Thursday, December 07, 2006

Chewing the Fat

Tuesday, the New York Board of Health unanimously voted to ban trans fat in all of New York restaurants. The ban will not take effect immediately, but the Board expects all of New York’s restaurants to be trans fat free as of July 2008.

Nutritionists across the country have applauded the decree, and have claimed that trans fats are worse than saturated fats as they both increase bad cholesterol and simultaneously decrease good cholesterol. Considering the disastrous effects of obesity as well as our national failure to combat the disease, the ban might just be the start of something both remarkably healthy and necessary: indeed, the city of Chicago has proposed a similar ban. Even multi-million, multi-national fast food chains have either already voluntarily stopped cooking with trans fats (KFC) or have begun researching trans fats alternatives (Wendy’s, I think).
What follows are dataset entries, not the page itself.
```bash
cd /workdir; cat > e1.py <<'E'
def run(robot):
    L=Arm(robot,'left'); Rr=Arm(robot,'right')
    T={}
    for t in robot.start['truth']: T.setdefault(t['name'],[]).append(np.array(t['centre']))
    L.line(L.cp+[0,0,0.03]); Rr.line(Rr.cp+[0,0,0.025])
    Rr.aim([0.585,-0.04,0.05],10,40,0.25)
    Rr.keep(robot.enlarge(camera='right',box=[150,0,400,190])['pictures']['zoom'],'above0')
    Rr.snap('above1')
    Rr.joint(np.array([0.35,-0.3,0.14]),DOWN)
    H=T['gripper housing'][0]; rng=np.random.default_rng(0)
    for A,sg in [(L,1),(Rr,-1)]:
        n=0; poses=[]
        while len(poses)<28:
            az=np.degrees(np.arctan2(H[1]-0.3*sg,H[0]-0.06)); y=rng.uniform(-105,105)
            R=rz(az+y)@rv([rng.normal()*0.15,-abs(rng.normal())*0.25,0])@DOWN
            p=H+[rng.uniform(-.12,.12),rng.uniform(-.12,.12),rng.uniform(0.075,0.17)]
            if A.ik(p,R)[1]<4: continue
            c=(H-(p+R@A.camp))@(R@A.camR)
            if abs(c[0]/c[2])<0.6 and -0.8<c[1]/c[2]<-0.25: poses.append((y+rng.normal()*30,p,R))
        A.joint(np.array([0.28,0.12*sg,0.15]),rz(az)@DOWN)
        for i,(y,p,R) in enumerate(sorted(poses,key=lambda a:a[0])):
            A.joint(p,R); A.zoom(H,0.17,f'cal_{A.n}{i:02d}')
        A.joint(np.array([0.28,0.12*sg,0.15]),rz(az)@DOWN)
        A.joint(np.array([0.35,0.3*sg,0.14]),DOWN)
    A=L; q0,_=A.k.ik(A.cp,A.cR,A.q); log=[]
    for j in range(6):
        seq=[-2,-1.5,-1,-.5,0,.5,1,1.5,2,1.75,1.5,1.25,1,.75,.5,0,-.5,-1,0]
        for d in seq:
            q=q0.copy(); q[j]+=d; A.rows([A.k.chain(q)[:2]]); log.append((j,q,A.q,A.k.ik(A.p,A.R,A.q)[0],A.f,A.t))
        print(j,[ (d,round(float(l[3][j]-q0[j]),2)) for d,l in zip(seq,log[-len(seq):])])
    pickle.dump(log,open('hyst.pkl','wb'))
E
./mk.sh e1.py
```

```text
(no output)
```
Despite these obvious and admitted benefits, I’m still grappling with the Board of Health’s recent decision. Perhaps some form of libertarianism initiates my discomfort. I think this decree reeks of over-governance, perhaps of the worst kind of hold-your-hand liberalism. I felt the same about the V-chip push years ago, those cute little substitutes that let parents off the hook and keep their children from stumbling across sex, drugs and rock ‘n roll. But V-chips never became law.

The Board of Health and other nutritionists have defended the ban, equating trans fats with slow-acting poisons. In some of the reports I have read, defenders will say that arsenic might taste good in food, but it’s the responsibility of the government (municipal, state, federal, what have you) to protect its citizens from a known poison. The same, they reason, goes for trans fats.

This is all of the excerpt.